You have a second EFI partition on sde1 and the Zorin install appears to be on sde2. Boot repair was going to install the EFI files on the EFI partition (sde1) on the Zorin drive but you don't have the correct repositories enabled on the installed Zorin (sde2). See lines 1205-1207 in boot repair.
From what I can tell, it's based on Ubuntu, so we've got that going for us, at least.
It's as much a for as an against, in a UEFI multiboot context at least. Most derivatives use the same directory on the ESP as Ubuntu, /boot/efi/EFI/ubuntu, making multibooting Ubuntu and any derivative complicated to achieve and maintain. Post-installation this is correctable via a GRUB_DISTRIBUTOR= edit, but AFAICT, not before.

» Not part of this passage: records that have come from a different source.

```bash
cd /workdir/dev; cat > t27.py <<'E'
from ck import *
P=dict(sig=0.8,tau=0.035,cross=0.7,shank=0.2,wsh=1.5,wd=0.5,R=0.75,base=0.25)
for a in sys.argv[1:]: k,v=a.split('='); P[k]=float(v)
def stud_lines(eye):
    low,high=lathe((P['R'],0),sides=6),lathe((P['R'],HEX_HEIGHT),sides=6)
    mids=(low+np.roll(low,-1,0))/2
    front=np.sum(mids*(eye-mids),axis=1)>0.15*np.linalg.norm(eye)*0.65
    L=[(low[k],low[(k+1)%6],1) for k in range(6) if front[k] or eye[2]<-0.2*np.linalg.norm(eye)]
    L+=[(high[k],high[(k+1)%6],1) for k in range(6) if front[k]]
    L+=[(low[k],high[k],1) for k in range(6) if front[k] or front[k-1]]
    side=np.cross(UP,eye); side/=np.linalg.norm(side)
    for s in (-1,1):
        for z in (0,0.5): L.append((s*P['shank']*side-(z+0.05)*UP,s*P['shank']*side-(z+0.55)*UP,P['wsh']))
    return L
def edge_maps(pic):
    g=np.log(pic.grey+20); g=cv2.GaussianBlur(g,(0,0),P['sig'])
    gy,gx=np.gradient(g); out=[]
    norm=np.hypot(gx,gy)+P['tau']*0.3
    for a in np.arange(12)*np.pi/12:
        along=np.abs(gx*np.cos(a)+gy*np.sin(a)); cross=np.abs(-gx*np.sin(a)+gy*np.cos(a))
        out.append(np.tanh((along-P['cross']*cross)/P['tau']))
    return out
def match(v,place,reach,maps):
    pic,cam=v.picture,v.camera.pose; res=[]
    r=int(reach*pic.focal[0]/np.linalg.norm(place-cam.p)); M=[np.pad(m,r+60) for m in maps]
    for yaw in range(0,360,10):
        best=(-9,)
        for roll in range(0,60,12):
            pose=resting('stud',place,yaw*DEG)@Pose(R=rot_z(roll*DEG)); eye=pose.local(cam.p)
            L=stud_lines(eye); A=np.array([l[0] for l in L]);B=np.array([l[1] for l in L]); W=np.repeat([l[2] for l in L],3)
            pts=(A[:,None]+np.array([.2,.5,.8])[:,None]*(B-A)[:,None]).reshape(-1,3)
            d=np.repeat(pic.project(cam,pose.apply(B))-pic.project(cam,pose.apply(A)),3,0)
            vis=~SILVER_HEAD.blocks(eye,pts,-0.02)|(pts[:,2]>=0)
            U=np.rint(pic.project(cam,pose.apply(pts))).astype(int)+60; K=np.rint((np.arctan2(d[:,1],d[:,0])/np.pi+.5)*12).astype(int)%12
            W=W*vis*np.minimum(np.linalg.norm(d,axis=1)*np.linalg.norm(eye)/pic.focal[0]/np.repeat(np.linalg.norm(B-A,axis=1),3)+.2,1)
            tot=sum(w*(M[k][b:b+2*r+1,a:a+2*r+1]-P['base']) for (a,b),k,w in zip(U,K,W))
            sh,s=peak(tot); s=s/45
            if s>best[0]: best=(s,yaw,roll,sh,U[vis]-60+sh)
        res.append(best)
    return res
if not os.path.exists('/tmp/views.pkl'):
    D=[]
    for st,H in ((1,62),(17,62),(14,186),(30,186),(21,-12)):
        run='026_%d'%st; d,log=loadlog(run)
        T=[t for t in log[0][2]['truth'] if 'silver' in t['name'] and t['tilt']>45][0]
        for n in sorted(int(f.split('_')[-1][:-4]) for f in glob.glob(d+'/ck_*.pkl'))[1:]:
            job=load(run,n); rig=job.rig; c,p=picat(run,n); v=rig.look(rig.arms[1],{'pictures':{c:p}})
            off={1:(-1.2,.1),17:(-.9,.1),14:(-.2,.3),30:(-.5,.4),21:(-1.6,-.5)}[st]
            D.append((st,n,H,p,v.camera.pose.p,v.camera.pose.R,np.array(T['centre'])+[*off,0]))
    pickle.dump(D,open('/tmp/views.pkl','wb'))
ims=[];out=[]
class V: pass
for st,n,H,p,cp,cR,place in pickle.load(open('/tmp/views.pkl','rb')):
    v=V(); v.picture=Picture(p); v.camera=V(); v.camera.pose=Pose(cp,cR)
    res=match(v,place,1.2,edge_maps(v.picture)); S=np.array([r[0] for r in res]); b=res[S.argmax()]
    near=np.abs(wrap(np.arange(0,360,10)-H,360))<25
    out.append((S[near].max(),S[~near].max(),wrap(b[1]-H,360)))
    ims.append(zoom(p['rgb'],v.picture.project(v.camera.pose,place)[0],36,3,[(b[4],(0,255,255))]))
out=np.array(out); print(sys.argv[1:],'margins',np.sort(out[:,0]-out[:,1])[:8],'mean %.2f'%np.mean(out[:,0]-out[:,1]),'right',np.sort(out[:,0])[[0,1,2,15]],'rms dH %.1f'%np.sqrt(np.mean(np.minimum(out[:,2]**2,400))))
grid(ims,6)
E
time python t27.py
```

@mrmazda - Sorry if I don't have anything of substance to add. I'm not particularly familiar with Linux, and as such, a lot of it's just jargon to me. However, given my experience thus far, I'm at least inclined to agree to the complexity of maintaining a dual boot!
@colorpurple - That's a pretty concise set of instructions. I appreciate y'all a bunch! I've been swamped with work and haven't had time to do any of this, but I'll make time during the week again.
I'll let you all know if I have further complications.
An update: I ultimately deferred to someone with far more Linux knowledge and background than me and we both ended up reaching a long, drawn out conclusion that something was very wrong with the install. Suffice to say, since I have way more faith in Ubuntu, I ended up going back to the latest LTS Ubuntu. I ended up just salvaging my important data from my backups and moved on.